Les effets pervers de l’article 40 s’observent dans de multiples techniques de contournement, par la formulation de propositions de rapport ou par le mécanisme du célèbre « gage tabac », autant de techniques qui nuisent à la sincérité du débat parlementaire, voire affranchissent les parlementaires de l’estimation du coût réel des mesures proposées. Contrairement aux apparences, le mécanisme du gage produit, en réalité, de la déresponsabilisation.
Ces effets pervers s’observent également lors de l’examen du projet de loi de finances. L’article 47 de la loi organique relative aux lois de finances permet aux parlementaires d’amender exclusivement au sein de la même mission, aboutissant à des situations invraisemblables. Peut-on encore considérer que le vote du budget par le Parlement relève d’un acte démocratique lorsque l’on connaît la marge de manœuvre dont il dispose ?

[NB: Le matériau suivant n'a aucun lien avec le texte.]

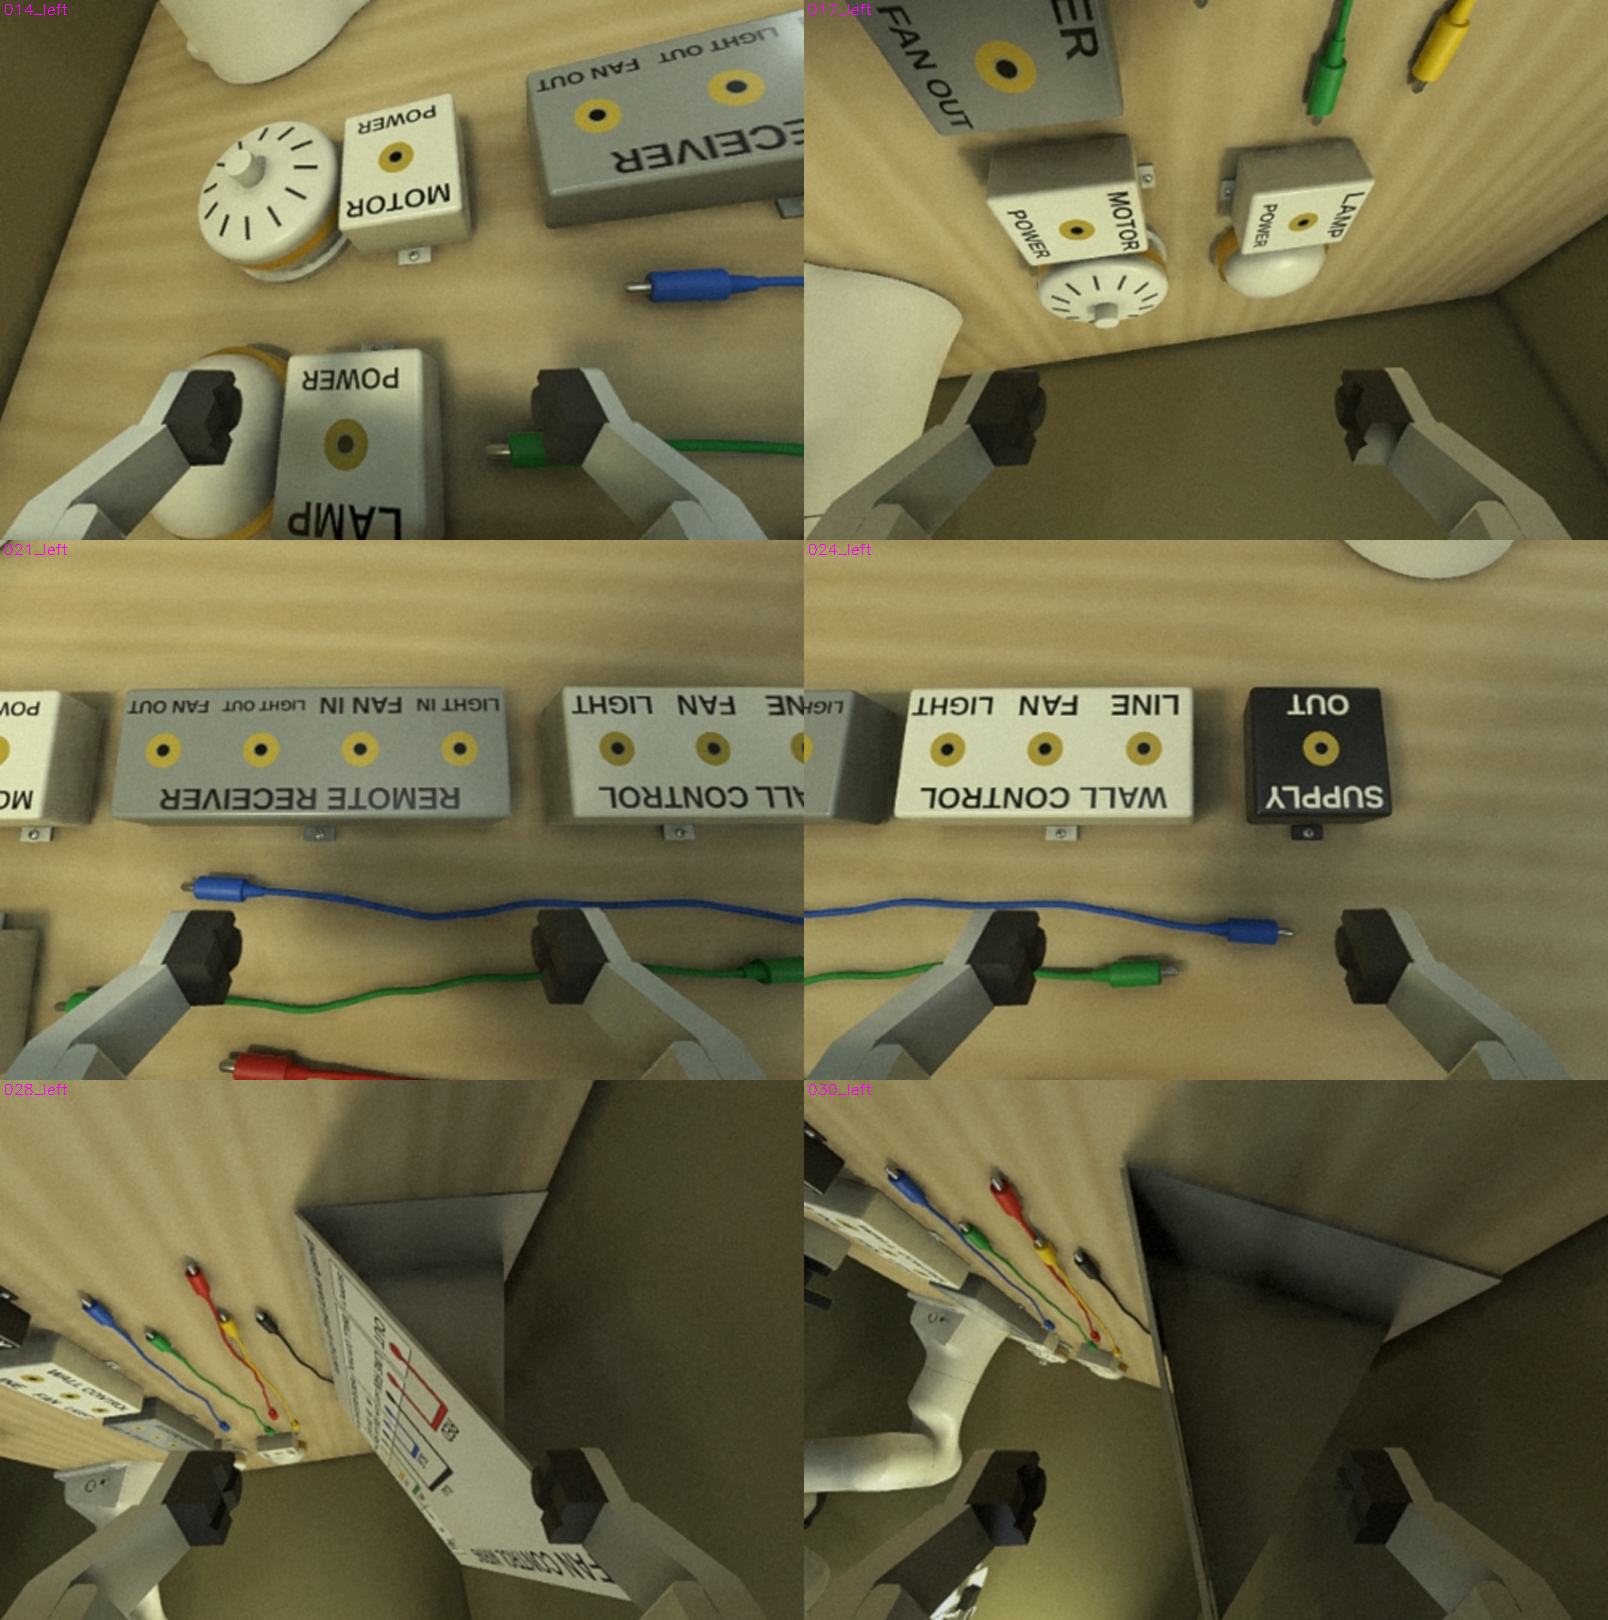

Le comité Balladur avait proposé d’assouplir le régime de l’irrecevabilité financière de sorte que les amendements et les propositions des parlementaires ne soient irrecevables que lorsqu’ils entraînent une aggravation des charges publiques, et non d’une seule charge publique.
Comme l’a rappelé en commission mon collègue Éric Kerrouche, dont je salue ici le travail qu’il mène sur ces sujets, Jean Arthuis et Didier Migaud avaient avancé qu’une telle réforme aurait vidé l’article 40 de son contenu. Alors qu’ils présidaient respectivement les commissions des finances du Sénat et de l’Assemblée nationale, ils avaient affirmé que seule la suppression de cet article permettrait un réel renforcement des pouvoirs du Parlement et une responsabilisation des élus.
Par ailleurs, la suppression de l’article 40 de la Constitution constituerait un gage efficace contre l’hyperprésidentialisation de la Ve République et permettrait de rétablir un équilibre entre le pouvoir législatif et le pouvoir exécutif, ce dernier bénéficiant toujours d’autres armes dans l’arsenal procédural et, la plupart du temps – même si ce n’est pas toujours –, du fait majoritaire.
La suppression de l’article 40 de la Constitution n’exclut pas, bien au contraire, le maintien d’un contrôle interne au Parlement, donc une révision du règlement des assemblées allant dans le sens du renforcement de la fonction de contrôle et d’évaluation, ce qui nécessite, bien sûr, davantage de moyens humains et financiers.
Par exemple, les textes d’initiative parlementaire pourraient être soumis au contrôle d’une commission restreinte, composée de représentants de la majorité et de l’opposition, qui seraient contraints de motiver leurs avis, favorables comme défavorables.
Mes chers collègues, nous ne considérons pas que la suppression de l’article 40 encouragerait les parlementaires à la gabegie. Elle est, au contraire, l’occasion de responsabiliser les élus et ouvre de nouvelles perspectives d’initiative législative.
Si cette mesure ne se suffit pas par elle-même, elle va dans le sens du renforcement du poids de l’institution parlementaire et participerait, si elle était votée, à la vitalité démocratique de notre pays.
C’est pourquoi mon groupe votera en faveur de cette proposition de loi constitutionnelle du groupe CRCE-K, à l’exception, bien sûr, de notre collègue Claude Raynal, qui, en tant que président de la commission des finances, ne prendra pas part au vote.